Now, this is a most interesting and revealing paragraph.
First, despite what people have said on the previous thread, they have NOT included taxes in their calculation of subsidies.
Next, to my great surprise an amazing 95% of all subsidies are being paid by developing nations. This underscores the crucial importance of energy for the poor.
In addition, they say that most of the money used to pay the fossil fuel subsidies comes from … wait for it … the sale of fossil fuels.
Next, it means that nothing that the developed world does will free up much money. Only 5% of the subsidies are in developed nations, they could go to zero and it wouldn’t change the big picture.
It also means that since these subsidies are not going to drivers in Iowa and Oslo, but are propping up the poorest of the global poor, we cannot stop paying them without a huge cost in the form of impoverishment, hardship, and deaths.
Finally, unless we shift the fuel subsidy from fossil fuels to renewables, which obviously we cannot do, the comparison is meaningless—we will still need nearly a trillion dollars per year in additional subsidies to get renewables off of the ground, over and above the assistance currently given to the poor … where do the authors think that money would come from?
I fear that like the pathetically bad Stern Report, this analysis is just another batch of bogus claims trying to prop up the war on carbon, which is and always has been a war on development and human progress, and whose “collateral damages” fall almost entirely on the poor.
And at the end of the day, despite their vain efforts to minimize the cost, even these proponents of renewables say it will cost up to $70 trillion dollars to make the switch, with no guarantee that it will work.
Sigh …
w.
The Usual Disclaimer: If you disagree with someone, QUOTE THEIR WORDS. Don’t go off about something like “I see that you are claiming that X will do Y, I think that’s wrong blah blah blah”, that goes nowhere because we don’t know what you are objecting to. Please have the courtesy to quote the exact words that you disagree with, so we can all be clear about the substance and nature of your objection.
[UPDATE]
I see that in the study they make much of the disparity between fossil fuel subsidies ($523 billion annually) and renewables subsidies, which they proudly state are only about a sixth of that ($88 billion annually).
However, things look very different when we compare the subsidies on the basis of the energy consumed from those sources. To do that, I use the data in the BP 2014 Statistical Review of World Energy spreadsheet in the common unit, which is “TOE”, or “Tonnes of Oil Equivalent”. This expresses everything as the tonnes of oil that are equivalent to that energy. I’ve then converted the results to “Gallons of Oil Equivalent” and “Litres of Oil Equivalent” to put them in prices we can understand. That breakdown looks like this:
Fuel, Subsidy/Gallon, Subsidy/Litre
Fossil fuels – $0.17 per gallon, $0.04 per litre
Renewables – $1.19 per gallon, $0.31 per litre.

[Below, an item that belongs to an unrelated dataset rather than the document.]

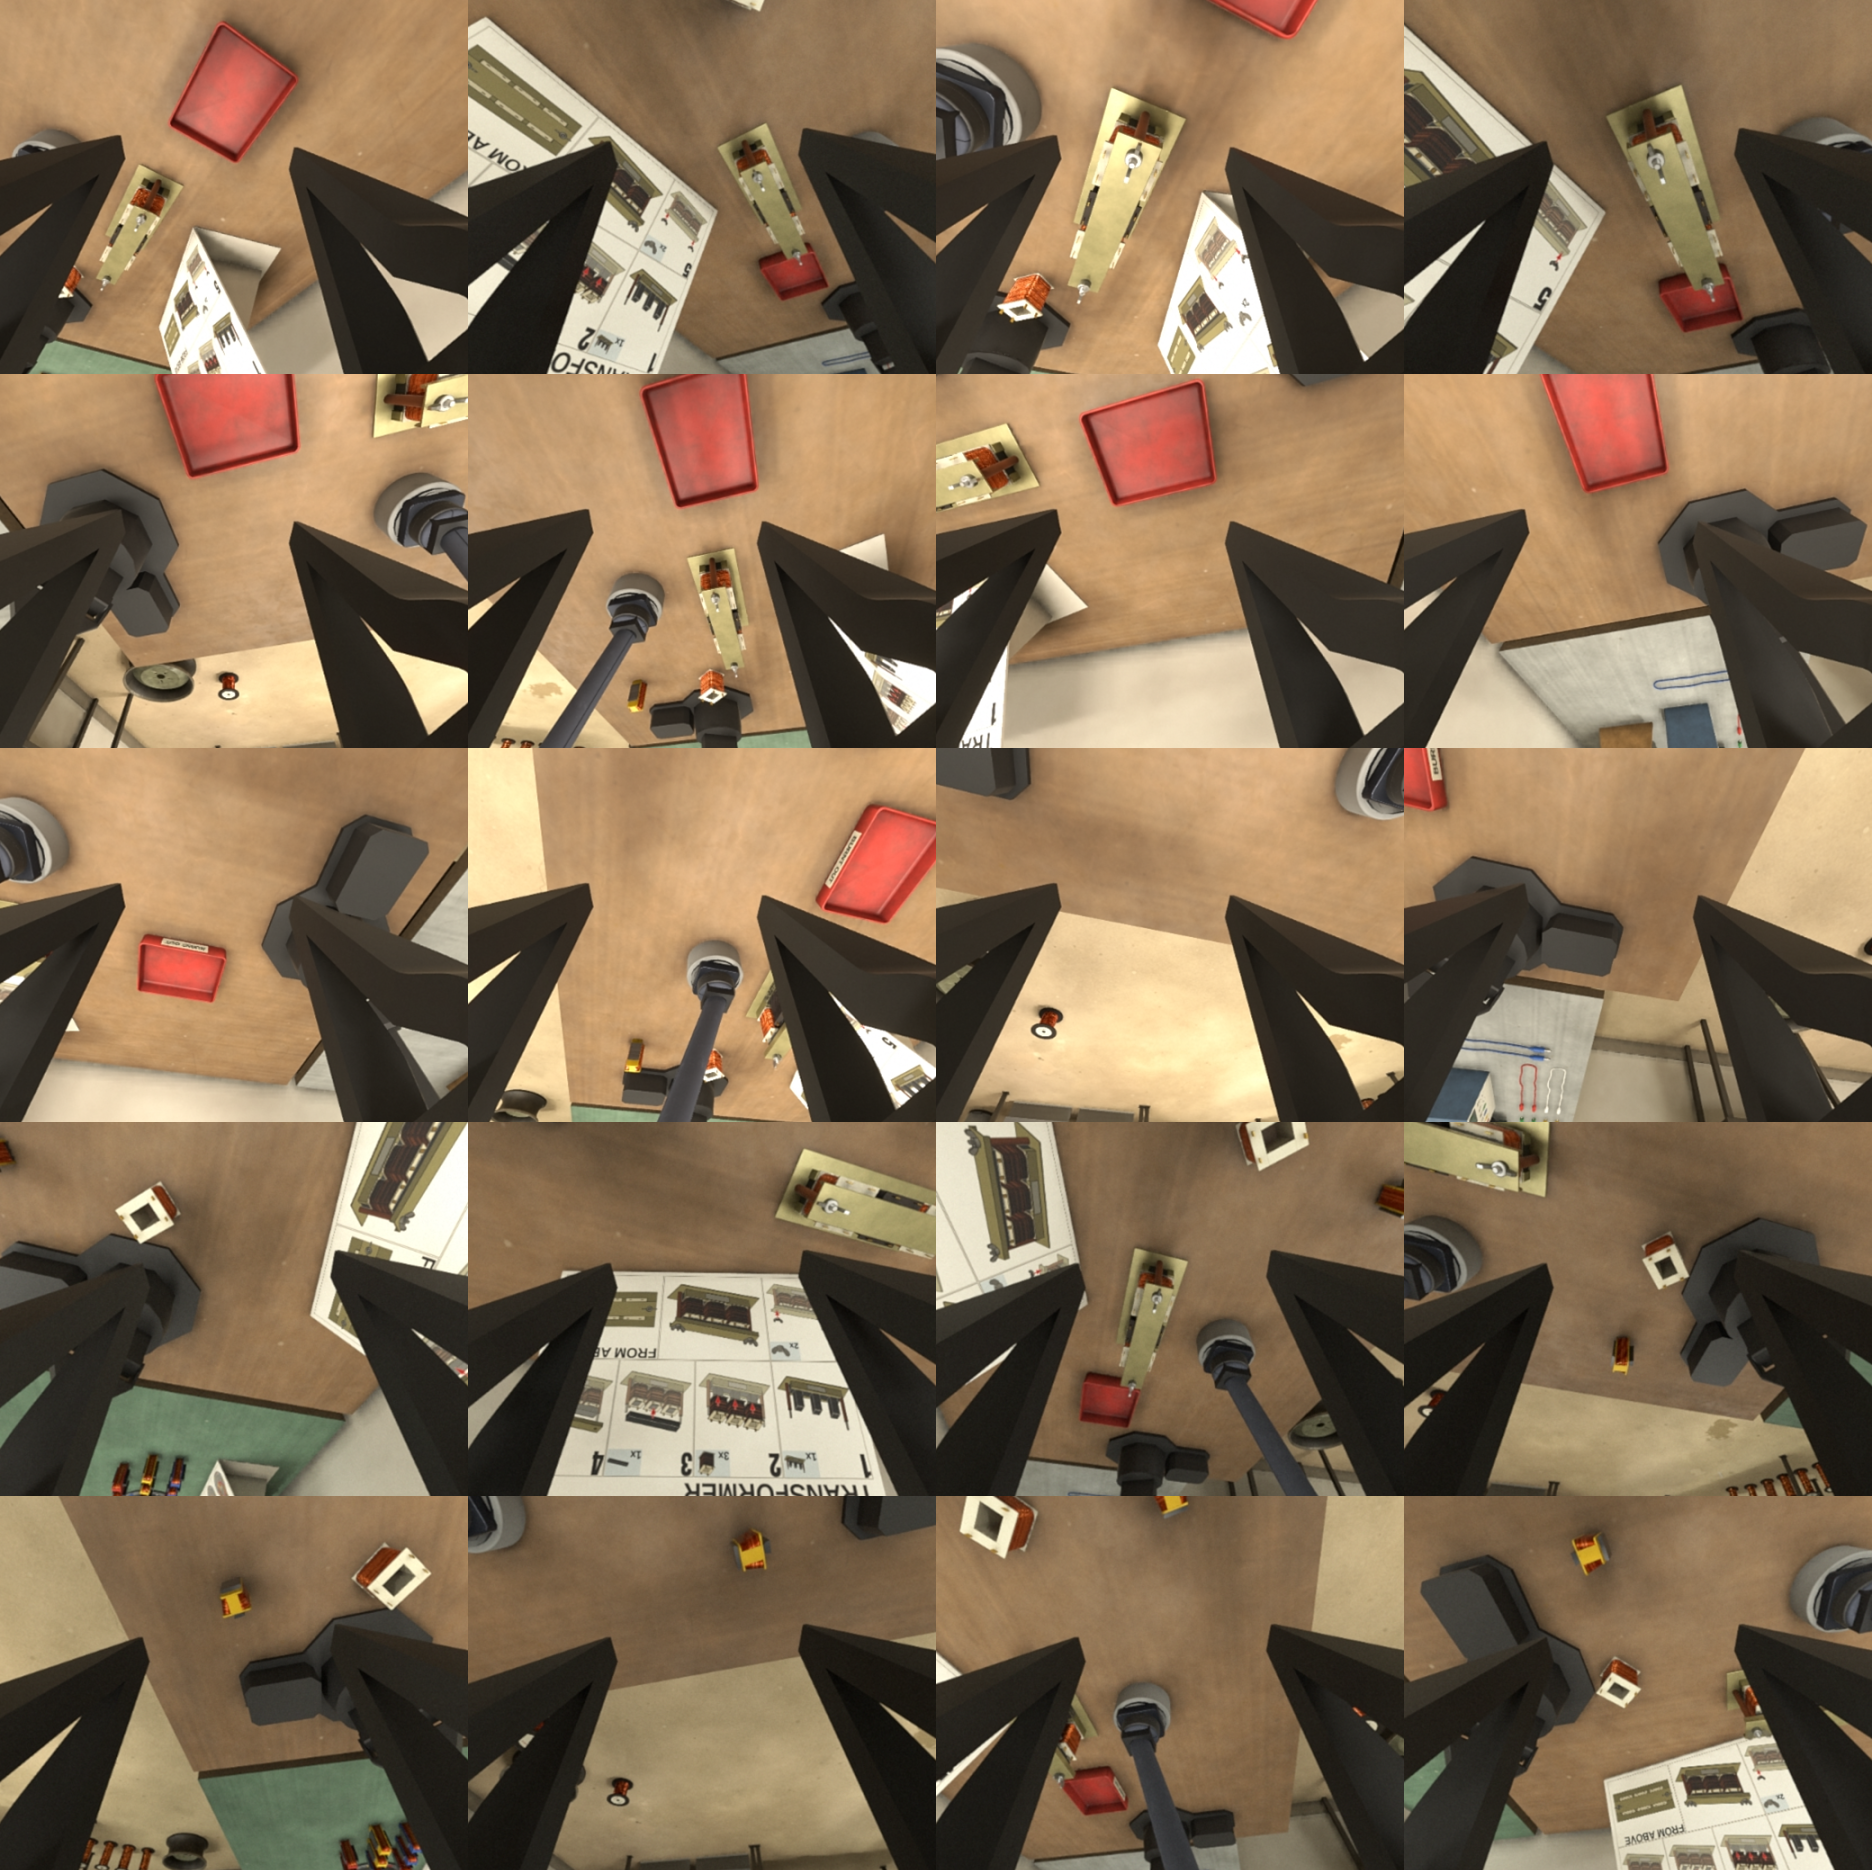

So despite the fact that renewable subsidies are only a sixth of the fossil subsidies, per unit of energy they are seven times as large as the fossil subsidies.
This, of course, is extremely bad news for the promoters of the subsidies. It means that to get the amount of energy we currently use, without using fossil fuels and solely from renewables, it would require seven times the current fossil fuel subsidy, or $3.5 TRILLION DOLLARS PER YEAR.
And of course, since there’d be no fossil fuel sales at that point, there’d be little money to pay for the subsidy.
Sometimes, the idiocy of the savants is almost beyond belief.
Re Willis Eschenbach says: July 4, 2014 at 1:34 pm
Thank you for putting a good summary on this. Let me add another group of people who could benefit from low-cost energy.
http://www.latimes.com/world/asia/la-fg-india-sewers-20140704-story.html
“Dharamani Kale emerged from the manhole, sewage clinging to his body. Next to him, Sona Bai gathered filth in a small round basket and carried it on her head to the end of the street. The unpleasant process had started at dawn and would continue for at least 12 hours.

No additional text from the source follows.